0:13:10 Peter Hayden
Well, yeah, you know, it's—I could've been George Floyd, you could've been George Floyd. But more so I could have, because I was crazy. As my son talks about all the time, State Senator Hayden, he talks about if the way the world is today, in Minnesota is the day. If I hadn't been going through—if I had been out there in the streets, just put it that way, I had more of a chance being George Floyd than Peter Hayden who you're talking to now. And that's 'cause I was crazy. And but at least there was people like Hazelden Betty Ford and you in particular that gave me an opportunity to change my life! So our acronym for Turning Point is a Time and a Place to change your mind. And that's what we're trying to do. We're not—you're not going to see me on TV a lot or whatever the case is, but you're going to hear about Turning Point.

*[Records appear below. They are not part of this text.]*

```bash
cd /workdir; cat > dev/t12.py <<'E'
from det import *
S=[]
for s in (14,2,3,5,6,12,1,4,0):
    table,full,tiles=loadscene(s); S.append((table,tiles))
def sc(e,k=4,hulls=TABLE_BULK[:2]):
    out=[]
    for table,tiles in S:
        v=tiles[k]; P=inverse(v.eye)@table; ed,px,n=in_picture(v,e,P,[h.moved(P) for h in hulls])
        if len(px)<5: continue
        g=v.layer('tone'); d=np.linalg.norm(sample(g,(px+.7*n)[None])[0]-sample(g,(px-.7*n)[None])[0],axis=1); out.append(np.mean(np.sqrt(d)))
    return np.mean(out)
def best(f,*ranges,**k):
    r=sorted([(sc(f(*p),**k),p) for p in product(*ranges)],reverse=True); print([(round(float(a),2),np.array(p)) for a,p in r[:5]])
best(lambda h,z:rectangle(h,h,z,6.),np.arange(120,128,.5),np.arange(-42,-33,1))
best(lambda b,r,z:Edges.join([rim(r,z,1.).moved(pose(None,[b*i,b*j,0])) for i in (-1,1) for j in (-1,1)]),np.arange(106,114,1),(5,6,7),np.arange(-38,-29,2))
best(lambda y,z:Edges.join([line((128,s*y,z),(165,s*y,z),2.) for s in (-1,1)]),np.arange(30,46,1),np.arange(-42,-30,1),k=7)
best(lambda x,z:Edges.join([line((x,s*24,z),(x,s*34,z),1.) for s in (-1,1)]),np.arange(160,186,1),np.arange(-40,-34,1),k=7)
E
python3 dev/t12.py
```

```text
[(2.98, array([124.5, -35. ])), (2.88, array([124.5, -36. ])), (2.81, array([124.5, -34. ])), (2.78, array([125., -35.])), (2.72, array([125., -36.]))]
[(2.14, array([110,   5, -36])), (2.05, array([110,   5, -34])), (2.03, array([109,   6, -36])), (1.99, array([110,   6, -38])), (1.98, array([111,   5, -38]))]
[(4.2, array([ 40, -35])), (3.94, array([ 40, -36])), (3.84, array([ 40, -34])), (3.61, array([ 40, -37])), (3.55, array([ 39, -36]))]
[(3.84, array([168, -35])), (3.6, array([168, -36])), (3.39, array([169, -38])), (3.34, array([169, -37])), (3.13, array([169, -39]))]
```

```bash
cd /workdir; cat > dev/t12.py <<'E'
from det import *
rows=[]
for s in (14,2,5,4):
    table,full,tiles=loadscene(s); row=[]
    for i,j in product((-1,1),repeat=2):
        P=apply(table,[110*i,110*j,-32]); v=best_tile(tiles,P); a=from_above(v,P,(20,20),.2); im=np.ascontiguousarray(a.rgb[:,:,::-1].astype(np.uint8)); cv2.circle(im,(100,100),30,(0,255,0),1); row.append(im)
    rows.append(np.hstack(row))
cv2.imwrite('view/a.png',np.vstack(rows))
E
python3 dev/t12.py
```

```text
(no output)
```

And that's why I'm on your show and I wanna be on other's people shows to say you don't always have to be talkative as much as your actions speak louder than your words.
0:14:37 William Moyers
[nods] Amen. Thanks, Peter Hayden, you are an inspiration to thousands of people, me among them.
0:14:43 Peter Hayden
Let me say this. My family I have a son—in other words, I'm an alcoholic, but my son never had to do that because he was a State Senator. My daughter Taylor graduated from Prairie View A&M. My daughter Sydney graduated from the University of Missouri and is a grade school teacher. And then my daughter Erin Nicole works for Target. And she graduated from Mississippi State. And I couldn't do that without the program and certainly without my wife.
0:15:22 William Moyers
Thank you for sharing your family and your recovery with us today, Peter Hayden. [turns to camera] Please join us for another edition of Let's Talk and make sure to tell your family and friends, colleagues and fellow travelers to check out our podcast too. On behalf of our Executive Producer, Lisa Stangl, and the crew at Blue Moon Productions, we want to urge you to remember together we are building a healthier, wholesome, and happier tomorrow, one day, one life, one family, and one community at a time. Stay safe, stay healthy, stay the course.